Dukung yang Rentan. Cakkavatti Sutta mengingatkan: perang berakar pada kemiskinan dan ketidakadilan. Di tingkat lokal, kita bisa membantu—dana sosial untuk tetangga yang terdampak kenaikan harga, dukungan untuk UMKM, perhatian pada kesehatan mental anak muda di sekitar kita. Dāna bukan hanya di vihara—dāna paling bermakna adalah saat orang lain paling membutuhkan.
Jaga Anak Muda dari Doomscrolling. Jika kamu orangtua, guru Minggu, atau kakak dalam komunitas—perhatikan anak-anak muda di sekitarmu. Apakah mereka cemas? Apakah mereka doom-scrolling sepanjang malam? Ajak bicara. Ajarkan meditasi sederhana. Ingatkan bahwa perang yang terjadi di sana tidak mengurangi keamanan mereka di sini—tetapi batin yang panik bisa membuat mereka merasa seolah-olah dunia sudah berakhir.
Perang Amerika–Iran menantang Indonesia secara simultan di tiga front: kerentanan ekonomi sebagai importir minyak bersih yang bergantung pada jalur pasokan Teluk, kerentanan psikologis sebagai bangsa pengguna media sosial berat dengan infrastruktur kesehatan mental yang belum berkembang, dan kerentanan moral sebagai demokrasi pluralistik yang menavigasi tekanan dari berbagai kutub geopolitik.
Kerangka Buddhis menawarkan bukan eskapisme tetapi tatanan analisis yang berbeda. Wawasan Cakkavatti Sutta—bahwa perang berasal dari ketidaksetaraan ekonomi dan kegagalan tata kelola, bukan dari sifat bangsa tertentu—memberikan lensa struktural yang tidak mendemonisasi maupun membenarkan pihak mana pun. “Hukum abadi” Dhammapada—bahwa kebencian tidak bisa diselesaikan oleh kebencian—disajikan dalam teks bukan sebagai aspirasi moral tetapi sebagai realitas kausal, setegas hukum gravitasi.
Intervensi Buddha di Sungai Rohini mendemonstrasikan bahwa non-kekerasan bukan kepasifan melainkan keterlibatan tataran tertinggi: mengajukan pertanyaan yang membingkai ulang seluruh konflik.
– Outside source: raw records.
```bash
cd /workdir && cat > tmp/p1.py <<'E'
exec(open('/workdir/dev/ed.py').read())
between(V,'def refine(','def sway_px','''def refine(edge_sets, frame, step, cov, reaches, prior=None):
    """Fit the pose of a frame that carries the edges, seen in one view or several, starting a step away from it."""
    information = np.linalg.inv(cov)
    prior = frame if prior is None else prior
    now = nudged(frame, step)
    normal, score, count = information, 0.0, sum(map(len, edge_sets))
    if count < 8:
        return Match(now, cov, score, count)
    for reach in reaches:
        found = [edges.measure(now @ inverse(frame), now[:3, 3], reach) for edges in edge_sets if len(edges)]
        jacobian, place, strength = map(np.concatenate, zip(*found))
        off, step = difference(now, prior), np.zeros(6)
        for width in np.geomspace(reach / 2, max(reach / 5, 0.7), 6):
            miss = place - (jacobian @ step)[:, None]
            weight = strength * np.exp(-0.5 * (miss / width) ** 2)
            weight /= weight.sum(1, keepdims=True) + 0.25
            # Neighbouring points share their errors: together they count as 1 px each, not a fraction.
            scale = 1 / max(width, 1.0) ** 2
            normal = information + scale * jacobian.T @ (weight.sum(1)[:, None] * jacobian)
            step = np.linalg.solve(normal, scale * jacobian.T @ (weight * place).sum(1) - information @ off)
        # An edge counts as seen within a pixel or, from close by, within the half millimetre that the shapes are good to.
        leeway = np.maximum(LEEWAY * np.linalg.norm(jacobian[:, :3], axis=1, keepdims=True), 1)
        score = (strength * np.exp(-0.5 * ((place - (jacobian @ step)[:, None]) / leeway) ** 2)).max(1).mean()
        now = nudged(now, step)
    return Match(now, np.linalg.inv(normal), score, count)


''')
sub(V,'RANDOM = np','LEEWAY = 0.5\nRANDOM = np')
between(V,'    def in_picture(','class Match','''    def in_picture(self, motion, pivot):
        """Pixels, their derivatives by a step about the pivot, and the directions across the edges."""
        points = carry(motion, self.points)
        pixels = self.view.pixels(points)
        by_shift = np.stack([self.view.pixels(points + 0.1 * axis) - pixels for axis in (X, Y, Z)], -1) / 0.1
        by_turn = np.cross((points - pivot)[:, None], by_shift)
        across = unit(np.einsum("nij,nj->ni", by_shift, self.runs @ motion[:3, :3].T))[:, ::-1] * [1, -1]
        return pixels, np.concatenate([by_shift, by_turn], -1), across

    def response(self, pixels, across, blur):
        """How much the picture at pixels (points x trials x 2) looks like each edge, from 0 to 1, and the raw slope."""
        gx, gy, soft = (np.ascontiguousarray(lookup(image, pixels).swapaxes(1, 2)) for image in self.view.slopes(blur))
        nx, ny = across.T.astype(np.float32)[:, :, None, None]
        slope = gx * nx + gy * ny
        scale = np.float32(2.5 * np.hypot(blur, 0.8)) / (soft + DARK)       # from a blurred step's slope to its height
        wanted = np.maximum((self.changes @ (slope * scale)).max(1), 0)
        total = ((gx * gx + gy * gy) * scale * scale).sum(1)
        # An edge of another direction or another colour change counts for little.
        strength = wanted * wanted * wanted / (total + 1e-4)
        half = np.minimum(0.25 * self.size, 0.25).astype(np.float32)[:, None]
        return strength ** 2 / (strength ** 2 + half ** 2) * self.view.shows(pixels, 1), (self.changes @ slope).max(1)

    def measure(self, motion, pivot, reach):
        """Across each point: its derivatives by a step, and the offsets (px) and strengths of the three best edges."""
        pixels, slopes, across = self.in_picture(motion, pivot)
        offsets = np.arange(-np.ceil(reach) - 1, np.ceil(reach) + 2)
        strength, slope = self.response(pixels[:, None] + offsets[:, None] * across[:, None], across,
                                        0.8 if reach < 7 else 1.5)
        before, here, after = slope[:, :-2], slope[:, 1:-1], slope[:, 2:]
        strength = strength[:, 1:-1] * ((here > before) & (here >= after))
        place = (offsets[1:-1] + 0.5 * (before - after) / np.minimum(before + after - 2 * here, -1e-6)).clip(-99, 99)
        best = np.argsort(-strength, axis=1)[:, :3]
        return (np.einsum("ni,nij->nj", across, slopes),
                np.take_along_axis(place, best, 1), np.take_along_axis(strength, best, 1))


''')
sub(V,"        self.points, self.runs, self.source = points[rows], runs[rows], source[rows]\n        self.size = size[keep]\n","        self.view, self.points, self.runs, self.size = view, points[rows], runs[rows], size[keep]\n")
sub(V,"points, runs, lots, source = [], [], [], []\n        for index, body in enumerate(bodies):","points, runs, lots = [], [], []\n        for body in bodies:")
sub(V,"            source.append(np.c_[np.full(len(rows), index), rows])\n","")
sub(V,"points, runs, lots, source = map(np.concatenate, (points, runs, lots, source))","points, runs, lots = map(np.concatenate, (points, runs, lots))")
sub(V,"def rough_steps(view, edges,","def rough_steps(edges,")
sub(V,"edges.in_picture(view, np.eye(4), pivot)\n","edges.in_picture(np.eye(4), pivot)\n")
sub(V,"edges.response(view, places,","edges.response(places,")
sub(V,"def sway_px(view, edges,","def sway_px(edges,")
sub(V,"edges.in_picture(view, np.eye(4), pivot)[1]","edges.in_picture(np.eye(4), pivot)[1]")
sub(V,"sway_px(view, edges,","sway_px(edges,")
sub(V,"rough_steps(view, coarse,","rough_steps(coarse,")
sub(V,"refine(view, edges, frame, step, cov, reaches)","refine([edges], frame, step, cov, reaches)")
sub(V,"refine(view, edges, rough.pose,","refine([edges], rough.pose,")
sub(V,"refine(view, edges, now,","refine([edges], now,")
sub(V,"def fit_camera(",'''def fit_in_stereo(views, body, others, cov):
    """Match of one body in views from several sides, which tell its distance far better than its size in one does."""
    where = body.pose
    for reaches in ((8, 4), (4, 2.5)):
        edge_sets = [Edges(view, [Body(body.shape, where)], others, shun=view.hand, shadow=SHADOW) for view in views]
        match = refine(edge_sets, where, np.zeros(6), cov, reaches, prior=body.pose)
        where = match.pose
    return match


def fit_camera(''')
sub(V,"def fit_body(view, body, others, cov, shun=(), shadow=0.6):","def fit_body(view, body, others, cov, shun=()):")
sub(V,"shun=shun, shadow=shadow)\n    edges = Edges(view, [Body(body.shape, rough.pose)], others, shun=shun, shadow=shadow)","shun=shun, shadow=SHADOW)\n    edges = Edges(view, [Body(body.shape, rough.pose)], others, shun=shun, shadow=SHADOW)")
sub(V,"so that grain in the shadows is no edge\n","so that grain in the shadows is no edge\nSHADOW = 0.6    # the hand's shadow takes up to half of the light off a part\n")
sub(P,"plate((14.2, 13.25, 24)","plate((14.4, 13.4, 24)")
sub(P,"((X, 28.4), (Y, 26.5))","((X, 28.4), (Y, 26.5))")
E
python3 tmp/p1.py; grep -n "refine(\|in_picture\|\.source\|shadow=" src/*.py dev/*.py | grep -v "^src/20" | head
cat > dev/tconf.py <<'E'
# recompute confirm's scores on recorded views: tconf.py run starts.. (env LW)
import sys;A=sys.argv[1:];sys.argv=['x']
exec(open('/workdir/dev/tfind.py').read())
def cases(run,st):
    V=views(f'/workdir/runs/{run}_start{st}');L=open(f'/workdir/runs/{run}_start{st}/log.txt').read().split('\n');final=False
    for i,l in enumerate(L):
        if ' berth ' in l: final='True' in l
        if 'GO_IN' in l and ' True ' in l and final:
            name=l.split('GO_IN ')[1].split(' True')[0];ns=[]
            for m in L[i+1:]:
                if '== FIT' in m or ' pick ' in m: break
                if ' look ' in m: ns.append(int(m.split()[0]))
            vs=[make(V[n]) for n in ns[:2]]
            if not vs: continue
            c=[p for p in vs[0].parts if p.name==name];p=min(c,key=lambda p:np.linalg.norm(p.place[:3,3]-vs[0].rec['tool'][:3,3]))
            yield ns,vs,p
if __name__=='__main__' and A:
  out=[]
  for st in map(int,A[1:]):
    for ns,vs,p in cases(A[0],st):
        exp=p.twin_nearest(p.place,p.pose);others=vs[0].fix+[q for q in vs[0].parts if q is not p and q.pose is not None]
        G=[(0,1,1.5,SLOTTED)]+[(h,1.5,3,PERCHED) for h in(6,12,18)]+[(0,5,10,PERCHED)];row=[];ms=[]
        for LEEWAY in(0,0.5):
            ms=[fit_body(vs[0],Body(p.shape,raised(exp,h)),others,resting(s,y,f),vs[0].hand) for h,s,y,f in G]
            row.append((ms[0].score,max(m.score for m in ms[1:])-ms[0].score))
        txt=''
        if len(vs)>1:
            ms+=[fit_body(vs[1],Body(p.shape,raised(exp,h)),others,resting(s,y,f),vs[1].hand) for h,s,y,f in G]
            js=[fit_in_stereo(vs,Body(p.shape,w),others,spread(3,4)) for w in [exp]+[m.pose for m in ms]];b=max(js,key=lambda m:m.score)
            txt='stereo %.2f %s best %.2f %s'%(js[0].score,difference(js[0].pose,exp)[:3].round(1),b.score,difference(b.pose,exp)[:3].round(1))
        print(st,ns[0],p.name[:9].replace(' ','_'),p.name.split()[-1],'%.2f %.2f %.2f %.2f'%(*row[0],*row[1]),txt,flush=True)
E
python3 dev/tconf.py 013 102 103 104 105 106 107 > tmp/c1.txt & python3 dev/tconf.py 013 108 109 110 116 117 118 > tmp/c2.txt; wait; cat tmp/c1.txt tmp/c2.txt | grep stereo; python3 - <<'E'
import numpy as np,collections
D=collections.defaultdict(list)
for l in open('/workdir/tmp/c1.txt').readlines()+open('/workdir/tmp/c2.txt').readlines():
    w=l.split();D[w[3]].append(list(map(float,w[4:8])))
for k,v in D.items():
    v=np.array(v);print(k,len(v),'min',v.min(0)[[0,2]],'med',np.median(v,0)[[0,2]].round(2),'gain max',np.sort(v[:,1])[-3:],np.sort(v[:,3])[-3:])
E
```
Bagi komunitas Buddhis Indonesia, praktik mettā di masa perang bukan penarikan diri dari realitas. Ia adalah penolakan untuk menambahkan kebencian sendiri ke dunia yang sudah terbakar olehnya. Sebagaimana Karaniya Mettā Sutta menginstruksikan: pancarkan kebaikan “ke luar dan tak terbatas, bebas dari kebencian dan niat buruk”—bukan karena perang itu tidak nyata, tetapi karena keadaan mental yang menciptakannya adalah persis yang setiap individu memiliki kuasa untuk mentransformasikan.
Pertengkaran di Selat Hormuz, seperti pertengkaran di Sungai Rohini, pada akhirnya adalah soal sumber daya. Pertanyaan Buddha bergema melintasi 2.500 tahun: Manakah yang lebih berharga—minyak atau nyawa manusia?